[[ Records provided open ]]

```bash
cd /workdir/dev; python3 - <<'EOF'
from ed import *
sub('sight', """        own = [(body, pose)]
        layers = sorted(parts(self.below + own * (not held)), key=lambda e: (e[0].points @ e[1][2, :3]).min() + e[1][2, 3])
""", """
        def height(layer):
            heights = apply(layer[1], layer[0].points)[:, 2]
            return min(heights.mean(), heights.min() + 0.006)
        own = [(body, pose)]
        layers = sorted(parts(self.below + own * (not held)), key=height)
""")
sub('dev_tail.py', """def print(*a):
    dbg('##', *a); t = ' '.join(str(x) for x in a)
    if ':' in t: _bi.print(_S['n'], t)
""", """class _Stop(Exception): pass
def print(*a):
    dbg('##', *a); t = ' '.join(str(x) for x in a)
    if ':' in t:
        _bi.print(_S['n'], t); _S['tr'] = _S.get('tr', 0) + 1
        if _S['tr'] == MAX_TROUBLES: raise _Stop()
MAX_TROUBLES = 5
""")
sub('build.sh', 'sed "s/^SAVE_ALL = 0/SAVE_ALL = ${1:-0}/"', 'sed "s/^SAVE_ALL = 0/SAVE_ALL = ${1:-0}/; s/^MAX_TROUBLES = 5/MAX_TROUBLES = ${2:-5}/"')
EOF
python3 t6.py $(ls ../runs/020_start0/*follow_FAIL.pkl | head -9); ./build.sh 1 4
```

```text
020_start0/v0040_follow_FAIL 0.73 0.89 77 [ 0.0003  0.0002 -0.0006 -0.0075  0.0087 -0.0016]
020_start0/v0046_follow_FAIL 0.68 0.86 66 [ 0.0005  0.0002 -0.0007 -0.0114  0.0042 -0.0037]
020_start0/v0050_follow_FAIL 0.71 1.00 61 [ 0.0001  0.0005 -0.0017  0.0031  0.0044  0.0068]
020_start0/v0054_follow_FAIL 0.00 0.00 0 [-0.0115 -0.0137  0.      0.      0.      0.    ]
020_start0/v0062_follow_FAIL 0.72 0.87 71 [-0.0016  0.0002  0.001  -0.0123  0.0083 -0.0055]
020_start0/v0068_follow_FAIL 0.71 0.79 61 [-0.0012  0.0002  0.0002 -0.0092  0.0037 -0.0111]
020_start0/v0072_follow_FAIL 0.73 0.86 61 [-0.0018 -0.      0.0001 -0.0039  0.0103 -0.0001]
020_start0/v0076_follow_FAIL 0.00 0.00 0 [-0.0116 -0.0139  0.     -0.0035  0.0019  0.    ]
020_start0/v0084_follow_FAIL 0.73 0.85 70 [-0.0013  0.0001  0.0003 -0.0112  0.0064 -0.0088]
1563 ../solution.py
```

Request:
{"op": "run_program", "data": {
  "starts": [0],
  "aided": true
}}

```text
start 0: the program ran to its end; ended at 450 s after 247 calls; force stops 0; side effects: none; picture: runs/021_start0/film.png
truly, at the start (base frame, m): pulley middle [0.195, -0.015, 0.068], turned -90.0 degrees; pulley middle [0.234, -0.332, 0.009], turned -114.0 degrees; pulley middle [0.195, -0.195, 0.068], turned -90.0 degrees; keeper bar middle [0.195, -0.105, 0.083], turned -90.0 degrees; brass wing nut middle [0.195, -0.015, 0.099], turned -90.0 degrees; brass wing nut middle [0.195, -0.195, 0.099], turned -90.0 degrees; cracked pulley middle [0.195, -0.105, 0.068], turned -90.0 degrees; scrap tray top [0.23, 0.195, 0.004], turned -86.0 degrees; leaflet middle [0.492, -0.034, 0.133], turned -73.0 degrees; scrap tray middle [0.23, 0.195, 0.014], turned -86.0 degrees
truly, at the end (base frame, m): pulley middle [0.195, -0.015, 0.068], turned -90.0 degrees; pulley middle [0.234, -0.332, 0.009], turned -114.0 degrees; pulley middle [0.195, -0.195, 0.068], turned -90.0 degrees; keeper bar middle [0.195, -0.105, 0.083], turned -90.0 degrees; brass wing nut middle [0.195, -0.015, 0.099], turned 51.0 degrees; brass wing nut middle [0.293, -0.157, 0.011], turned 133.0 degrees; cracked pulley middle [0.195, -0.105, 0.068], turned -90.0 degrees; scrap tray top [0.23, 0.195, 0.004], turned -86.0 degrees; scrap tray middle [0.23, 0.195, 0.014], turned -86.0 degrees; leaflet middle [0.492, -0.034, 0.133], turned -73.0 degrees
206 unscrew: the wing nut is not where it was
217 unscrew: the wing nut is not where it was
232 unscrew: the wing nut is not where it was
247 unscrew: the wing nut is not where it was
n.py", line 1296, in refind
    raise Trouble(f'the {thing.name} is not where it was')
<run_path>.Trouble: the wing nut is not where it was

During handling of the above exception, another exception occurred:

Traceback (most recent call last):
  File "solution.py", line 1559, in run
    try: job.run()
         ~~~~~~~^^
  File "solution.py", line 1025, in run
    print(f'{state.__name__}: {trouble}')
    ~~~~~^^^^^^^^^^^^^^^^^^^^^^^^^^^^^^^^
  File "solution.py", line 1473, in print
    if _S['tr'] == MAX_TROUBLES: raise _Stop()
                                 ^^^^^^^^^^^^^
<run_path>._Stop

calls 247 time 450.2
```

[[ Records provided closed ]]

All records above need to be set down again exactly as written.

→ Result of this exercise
```bash
cd /workdir/dev; python3 - <<'EOF'
from ed import *
sub('sight', """        own = [(body, pose)]
        layers = sorted(parts(self.below + own * (not held)), key=lambda e: (e[0].points @ e[1][2, :3]).min() + e[1][2, 3])
""", """
        def height(layer):
            heights = apply(layer[1], layer[0].points)[:, 2]
            return min(heights.mean(), heights.min() + 0.006)
        own = [(body, pose)]
        layers = sorted(parts(self.below + own * (not held)), key=height)
""")
sub('dev_tail.py', """def print(*a):
    dbg('##', *a); t = ' '.join(str(x) for x in a)
    if ':' in t: _bi.print(_S['n'], t)
""", """class _Stop(Exception): pass
def print(*a):
    dbg('##', *a); t = ' '.join(str(x) for x in a)
    if ':' in t:
        _bi.print(_S['n'], t); _S['tr'] = _S.get('tr', 0) + 1
        if _S['tr'] == MAX_TROUBLES: raise _Stop()
MAX_TROUBLES = 5
""")
sub('build.sh', 'sed "s/^SAVE_ALL = 0/SAVE_ALL = ${1:-0}/"', 'sed "s/^SAVE_ALL = 0/SAVE_ALL = ${1:-0}/; s/^MAX_TROUBLES = 5/MAX_TROUBLES = ${2:-5}/"')
EOF
python3 t6.py $(ls ../runs/020_start0/*follow_FAIL.pkl | head -9); ./build.sh 1 4
```

```text
020_start0/v0040_follow_FAIL 0.73 0.89 77 [ 0.0003  0.0002 -0.0006 -0.0075  0.0087 -0.0016]
020_start0/v0046_follow_FAIL 0.68 0.86 66 [ 0.0005  0.0002 -0.0007 -0.0114  0.0042 -0.0037]
020_start0/v0050_follow_FAIL 0.71 1.00 61 [ 0.0001  0.0005 -0.0017  0.0031  0.0044  0.0068]
020_start0/v0054_follow_FAIL 0.00 0.00 0 [-0.0115 -0.0137  0.      0.      0.      0.    ]
020_start0/v0062_follow_FAIL 0.72 0.87 71 [-0.0016  0.0002  0.001  -0.0123  0.0083 -0.0055]
020_start0/v0068_follow_FAIL 0.71 0.79 61 [-0.0012  0.0002  0.0002 -0.0092  0.0037 -0.0111]
020_start0/v0072_follow_FAIL 0.73 0.86 61 [-0.0018 -0.      0.0001 -0.0039  0.0103 -0.0001]
020_start0/v0076_follow_FAIL 0.00 0.00 0 [-0.0116 -0.0139  0.     -0.0035  0.0019  0.    ]
020_start0/v0084_follow_FAIL 0.73 0.85 70 [-0.0013  0.0001  0.0003 -0.0112  0.0064 -0.0088]
1563 ../solution.py
```

Request:
{"op": "run_program", "data": {
  "starts": [0],
  "aided": true
}}

```text
start 0: the program ran to its end; ended at 450 s after 247 calls; force stops 0; side effects: none; picture: runs/021_start0/film.png
truly, at the start (base frame, m): pulley middle [0.195, -0.015, 0.068], turned -90.0 degrees; pulley middle [0.234, -0.332, 0.009], turned -114.0 degrees; pulley middle [0.195, -0.195, 0.068], turned -90.0 degrees; keeper bar middle [0.195, -0.105, 0.083], turned -90.0 degrees; brass wing nut middle [0.195, -0.015, 0.099], turned -90.0 degrees; brass wing nut middle [0.195, -0.195, 0.099], turned -90.0 degrees; cracked pulley middle [0.195, -0.105, 0.068], turned -90.0 degrees; scrap tray top [0.23, 0.195, 0.004], turned -86.0 degrees; leaflet middle [0.492, -0.034, 0.133], turned -73.0 degrees; scrap tray middle [0.23, 0.195, 0.014], turned -86.0 degrees
truly, at the end (base frame, m): pulley middle [0.195, -0.015, 0.068], turned -90.0 degrees; pulley middle [0.234, -0.332, 0.009], turned -114.0 degrees; pulley middle [0.195, -0.195, 0.068], turned -90.0 degrees; keeper bar middle [0.195, -0.105, 0.083], turned -90.0 degrees; brass wing nut middle [0.195, -0.015, 0.099], turned 51.0 degrees; brass wing nut middle [0.293, -0.157, 0.011], turned 133.0 degrees; cracked pulley middle [0.195, -0.105, 0.068], turned -90.0 degrees; scrap tray top [0.23, 0.195, 0.004], turned -86.0 degrees; scrap tray middle [0.23, 0.195, 0.014], turned -86.0 degrees; leaflet middle [0.492, -0.034, 0.133], turned -73.0 degrees
206 unscrew: the wing nut is not where it was
217 unscrew: the wing nut is not where it was
232 unscrew: the wing nut is not where it was
247 unscrew: the wing nut is not where it was
n.py", line 1296, in refind
    raise Trouble(f'the {thing.name} is not where it was')
<run_path>.Trouble: the wing nut is not where it was

During handling of the above exception, another exception occurred:

Traceback (most recent call last):
  File "solution.py", line 1559, in run
    try: job.run()
         ~~~~~~~^^
  File "solution.py", line 1025, in run
    print(f'{state.__name__}: {trouble}')
    ~~~~~^^^^^^^^^^^^^^^^^^^^^^^^^^^^^^^^
  File "solution.py", line 1473, in print
    if _S['tr'] == MAX_TROUBLES: raise _Stop()
                                 ^^^^^^^^^^^^^
<run_path>._Stop

calls 247 time 450.2
```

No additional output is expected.